BoldVoice was founded in 2021 by Anada Lakra and Ilya Usorov, and is based in New York City. Lakra, who moved to the United States from Albania to attend Yale University, and Usorov, whose immigrant parents faced workplace communication barriers, developed the app to help non-native speakers improve spoken English. The company took part in Y Combinator's Summer 2021 batch and raised an initial pre-seed round of about $605,000. In 2022 it raised $2.2 million in seed funding from investors including Flybridge Capital Partners, Xfund, Liquid 2 Ventures and Y Combinator.

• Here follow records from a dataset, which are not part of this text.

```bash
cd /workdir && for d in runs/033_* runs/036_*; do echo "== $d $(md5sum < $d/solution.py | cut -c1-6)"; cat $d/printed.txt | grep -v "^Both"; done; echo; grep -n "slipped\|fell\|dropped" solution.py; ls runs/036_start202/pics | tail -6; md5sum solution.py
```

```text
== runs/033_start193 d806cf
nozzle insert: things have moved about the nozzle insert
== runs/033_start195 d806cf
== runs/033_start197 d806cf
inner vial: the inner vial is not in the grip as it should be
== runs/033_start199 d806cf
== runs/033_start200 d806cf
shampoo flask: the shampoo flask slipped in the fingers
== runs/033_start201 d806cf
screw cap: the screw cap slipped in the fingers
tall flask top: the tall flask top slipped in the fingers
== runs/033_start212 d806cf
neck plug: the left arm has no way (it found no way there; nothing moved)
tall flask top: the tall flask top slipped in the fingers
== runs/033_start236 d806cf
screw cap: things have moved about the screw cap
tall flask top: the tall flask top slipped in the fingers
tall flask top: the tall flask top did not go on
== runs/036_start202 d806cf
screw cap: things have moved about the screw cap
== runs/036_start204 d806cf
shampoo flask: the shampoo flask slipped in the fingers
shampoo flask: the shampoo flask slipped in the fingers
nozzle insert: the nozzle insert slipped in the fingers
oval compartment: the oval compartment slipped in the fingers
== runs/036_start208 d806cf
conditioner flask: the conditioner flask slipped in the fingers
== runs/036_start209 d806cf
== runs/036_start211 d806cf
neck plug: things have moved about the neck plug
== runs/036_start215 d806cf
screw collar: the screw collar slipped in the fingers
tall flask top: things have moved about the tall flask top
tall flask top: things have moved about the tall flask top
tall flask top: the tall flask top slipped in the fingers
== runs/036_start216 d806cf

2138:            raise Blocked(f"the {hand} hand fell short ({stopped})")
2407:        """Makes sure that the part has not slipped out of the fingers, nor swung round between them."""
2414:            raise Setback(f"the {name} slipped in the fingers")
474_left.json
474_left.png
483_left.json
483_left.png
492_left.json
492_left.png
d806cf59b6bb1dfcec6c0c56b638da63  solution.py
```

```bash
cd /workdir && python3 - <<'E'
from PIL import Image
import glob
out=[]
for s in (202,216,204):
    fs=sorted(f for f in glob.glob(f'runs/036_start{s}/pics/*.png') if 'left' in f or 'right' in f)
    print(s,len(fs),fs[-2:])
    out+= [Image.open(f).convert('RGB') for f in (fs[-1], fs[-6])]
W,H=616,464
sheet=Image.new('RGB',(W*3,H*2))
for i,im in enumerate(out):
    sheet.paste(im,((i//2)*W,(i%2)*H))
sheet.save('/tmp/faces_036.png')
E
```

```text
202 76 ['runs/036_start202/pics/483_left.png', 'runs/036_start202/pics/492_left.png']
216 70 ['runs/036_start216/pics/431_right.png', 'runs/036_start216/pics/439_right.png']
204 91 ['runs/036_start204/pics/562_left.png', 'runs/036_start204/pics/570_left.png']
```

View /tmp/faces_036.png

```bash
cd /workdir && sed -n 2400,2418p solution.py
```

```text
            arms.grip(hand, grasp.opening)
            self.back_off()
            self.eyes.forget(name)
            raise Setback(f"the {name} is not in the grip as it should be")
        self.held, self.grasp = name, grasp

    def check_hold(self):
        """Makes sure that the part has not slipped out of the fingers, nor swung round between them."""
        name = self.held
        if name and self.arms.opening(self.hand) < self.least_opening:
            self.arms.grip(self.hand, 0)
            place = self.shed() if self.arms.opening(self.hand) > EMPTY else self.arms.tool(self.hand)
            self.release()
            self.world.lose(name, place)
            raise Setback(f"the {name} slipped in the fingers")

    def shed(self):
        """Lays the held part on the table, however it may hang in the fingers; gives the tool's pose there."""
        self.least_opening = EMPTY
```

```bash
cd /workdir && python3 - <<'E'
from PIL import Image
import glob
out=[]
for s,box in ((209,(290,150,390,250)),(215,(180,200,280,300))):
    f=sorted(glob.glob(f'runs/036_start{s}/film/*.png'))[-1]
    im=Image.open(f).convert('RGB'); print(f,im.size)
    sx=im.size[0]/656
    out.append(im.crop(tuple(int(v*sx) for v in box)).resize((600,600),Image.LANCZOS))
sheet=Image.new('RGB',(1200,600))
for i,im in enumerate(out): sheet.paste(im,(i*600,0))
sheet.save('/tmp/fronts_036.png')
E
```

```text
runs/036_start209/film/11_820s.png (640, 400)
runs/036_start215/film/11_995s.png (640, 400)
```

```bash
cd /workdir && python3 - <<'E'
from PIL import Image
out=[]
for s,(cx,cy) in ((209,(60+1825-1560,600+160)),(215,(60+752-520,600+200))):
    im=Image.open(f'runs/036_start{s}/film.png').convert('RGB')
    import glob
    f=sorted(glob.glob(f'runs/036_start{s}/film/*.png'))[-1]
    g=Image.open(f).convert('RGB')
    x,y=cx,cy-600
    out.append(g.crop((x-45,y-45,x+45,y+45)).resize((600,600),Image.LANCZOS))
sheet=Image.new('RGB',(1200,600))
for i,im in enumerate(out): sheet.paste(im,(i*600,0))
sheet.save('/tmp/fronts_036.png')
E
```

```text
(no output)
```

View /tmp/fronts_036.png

In January 2026, BoldVoice raised a $21 million Series A round led by Matrix Partners, bringing its total funding to $27.1 million. At the time the company reported more than five million downloads, users in over 150 countries, and annual recurring revenue exceeding $10 million.

== Product ==

The app is available on iOS and Android and offers structured lessons and exercises in which users pronounce individual sounds, words, phrases or sentences and receive instant AI-generated feedback identifying aspects of pronunciation that need improvement. Instruction is organized around what the company calls the "three Ps": posture, phonology and porosity. It uses custom speech models to give phoneme-level feedback, analyzing individual sounds in a user's speech and recommending targeted drills, and later versions added real-time analysis and AI role-play practice scenarios.

== Academic evaluation ==

BoldVoice has been the subject of several academic reviews and studies in language-education journals. A media review in Language Learning & Technology described it as a learner-centered, ASR-based application offering personalized, self-paced pronunciation training with progress tracking. A quantitative pre-experimental study of Indonesian secondary-school students published in the Journal of English Language and Education reported that use of the app produced improvement in pronunciation, with mean test scores rising from 66.5 to 74.8. A qualitative study in Lembaran Ilmu Kependidikan found that students perceived the app positively for improving pronunciation, intonation and speaking confidence.

== Reception ==

BoldVoice received early recognition from the Google Play Store, which named it one of its "Best Hidden Gems" of 2021. By 2026, trade and financial press reported that the app had surpassed five million downloads and was used by professionals in more than 150 countries. Its rapid growth on a small team was noted as an example of an "AI-native" consumer application.

BoldVoice has also drawn commentary in the wider debate over AI-based accent reduction. A 2026 article in Wired discussed such tools in the context of questions about cultural assimilation and the pressure on non-native speakers to alter how they sound.